Here’s the truth: being hard on yourself makes it more difficult for you to reach your goals, be creative and just generally be the person you want to be. It turns YOU into another obstacle that you have to overcome.


We call it beating yourself up for a reason. Constantly setting the bar out of reach and then berating yourself for not reaching it has real consequences. It keeps you from accomplishing the shit you set out to do, not to mention putting a dent in your health and happiness – and no wonder. If you’re internally battering and bruising yourself, how reasonable is it to expect to do anything well?

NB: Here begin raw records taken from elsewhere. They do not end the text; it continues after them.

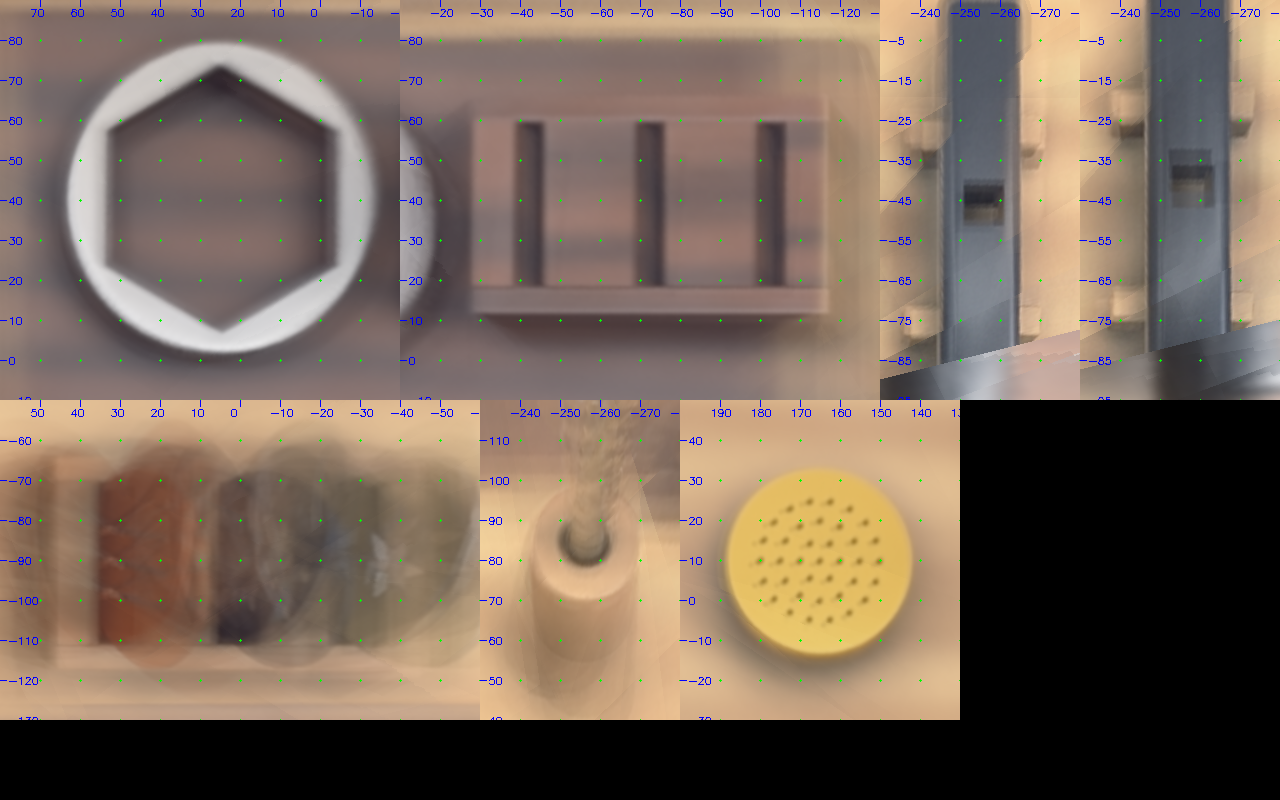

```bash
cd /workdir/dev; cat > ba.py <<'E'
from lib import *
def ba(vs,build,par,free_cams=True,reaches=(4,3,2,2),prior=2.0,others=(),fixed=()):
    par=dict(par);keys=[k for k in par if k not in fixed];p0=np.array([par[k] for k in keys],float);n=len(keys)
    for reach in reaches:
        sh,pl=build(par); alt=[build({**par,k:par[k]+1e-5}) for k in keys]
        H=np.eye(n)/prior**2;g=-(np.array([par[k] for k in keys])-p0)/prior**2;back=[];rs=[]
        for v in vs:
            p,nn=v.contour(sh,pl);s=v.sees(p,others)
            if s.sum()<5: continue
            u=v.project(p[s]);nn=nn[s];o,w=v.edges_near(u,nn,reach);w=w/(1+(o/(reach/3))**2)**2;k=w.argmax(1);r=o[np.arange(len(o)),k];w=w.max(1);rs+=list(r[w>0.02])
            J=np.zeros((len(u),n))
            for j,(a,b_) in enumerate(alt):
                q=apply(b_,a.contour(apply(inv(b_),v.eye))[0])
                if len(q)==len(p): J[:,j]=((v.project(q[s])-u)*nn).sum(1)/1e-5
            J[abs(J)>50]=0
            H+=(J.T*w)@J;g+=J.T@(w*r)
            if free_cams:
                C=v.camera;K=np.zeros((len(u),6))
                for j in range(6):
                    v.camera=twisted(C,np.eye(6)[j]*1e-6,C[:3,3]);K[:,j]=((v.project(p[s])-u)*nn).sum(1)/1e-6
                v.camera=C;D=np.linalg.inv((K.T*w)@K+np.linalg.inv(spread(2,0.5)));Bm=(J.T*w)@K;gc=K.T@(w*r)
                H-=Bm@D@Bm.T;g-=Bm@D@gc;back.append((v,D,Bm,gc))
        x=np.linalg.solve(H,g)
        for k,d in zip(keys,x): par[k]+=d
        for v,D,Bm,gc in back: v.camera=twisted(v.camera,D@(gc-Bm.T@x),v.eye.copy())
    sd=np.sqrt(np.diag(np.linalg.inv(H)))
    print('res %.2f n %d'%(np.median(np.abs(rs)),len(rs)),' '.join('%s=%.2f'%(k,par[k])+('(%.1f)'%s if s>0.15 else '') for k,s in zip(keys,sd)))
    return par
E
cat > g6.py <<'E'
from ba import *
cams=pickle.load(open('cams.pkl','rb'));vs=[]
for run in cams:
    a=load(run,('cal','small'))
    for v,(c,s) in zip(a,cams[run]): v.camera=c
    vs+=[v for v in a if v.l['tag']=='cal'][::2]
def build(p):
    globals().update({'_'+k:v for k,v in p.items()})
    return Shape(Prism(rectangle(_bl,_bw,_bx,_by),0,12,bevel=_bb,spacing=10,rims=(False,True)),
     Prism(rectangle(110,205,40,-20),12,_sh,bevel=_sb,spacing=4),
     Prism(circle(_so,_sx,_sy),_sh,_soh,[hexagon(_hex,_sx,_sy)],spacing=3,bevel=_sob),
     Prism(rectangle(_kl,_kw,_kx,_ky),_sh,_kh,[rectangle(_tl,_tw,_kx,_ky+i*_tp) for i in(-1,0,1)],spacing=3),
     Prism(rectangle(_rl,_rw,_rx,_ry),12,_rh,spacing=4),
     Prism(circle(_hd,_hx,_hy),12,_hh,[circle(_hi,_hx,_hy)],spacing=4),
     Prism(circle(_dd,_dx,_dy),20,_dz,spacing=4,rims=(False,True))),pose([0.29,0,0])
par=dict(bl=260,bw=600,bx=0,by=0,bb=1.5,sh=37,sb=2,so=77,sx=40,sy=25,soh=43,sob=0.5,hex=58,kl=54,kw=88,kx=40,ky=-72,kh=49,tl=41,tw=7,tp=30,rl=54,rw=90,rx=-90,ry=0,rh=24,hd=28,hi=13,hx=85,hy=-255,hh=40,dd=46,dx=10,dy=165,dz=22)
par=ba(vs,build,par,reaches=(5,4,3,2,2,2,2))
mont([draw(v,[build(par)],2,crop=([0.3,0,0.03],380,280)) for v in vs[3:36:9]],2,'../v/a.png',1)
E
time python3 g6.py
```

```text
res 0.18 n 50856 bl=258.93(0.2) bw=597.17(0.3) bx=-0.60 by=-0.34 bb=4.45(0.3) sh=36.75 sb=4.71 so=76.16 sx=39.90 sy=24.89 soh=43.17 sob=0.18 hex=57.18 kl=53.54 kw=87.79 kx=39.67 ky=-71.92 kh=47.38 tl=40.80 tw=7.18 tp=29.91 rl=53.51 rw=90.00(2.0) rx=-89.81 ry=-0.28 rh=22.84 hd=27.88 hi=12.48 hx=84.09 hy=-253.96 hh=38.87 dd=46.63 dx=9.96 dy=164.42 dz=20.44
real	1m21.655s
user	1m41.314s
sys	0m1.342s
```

Just for clarification, I’m not on a high horse here pretending I’ve never participated in the high expectations Olympics. I wasted more than a decade of my life being paralyzed by anxiety and inaction, much of it brought about by my perfectionism and those expectations. The tiny space I’d boxed myself into had lots of demands on me but it didn’t have much room to breathe, expand or grow. I didn’t break the cycle until I learned another way of doing things.


What if, instead of pushing yourself, you were kind to yourself? What if you cut yourself some slack and tried some self-compassion? What if you set reasonable, achievable expectations and then rewarded yourself for meeting them or forgave yourself for not meeting them?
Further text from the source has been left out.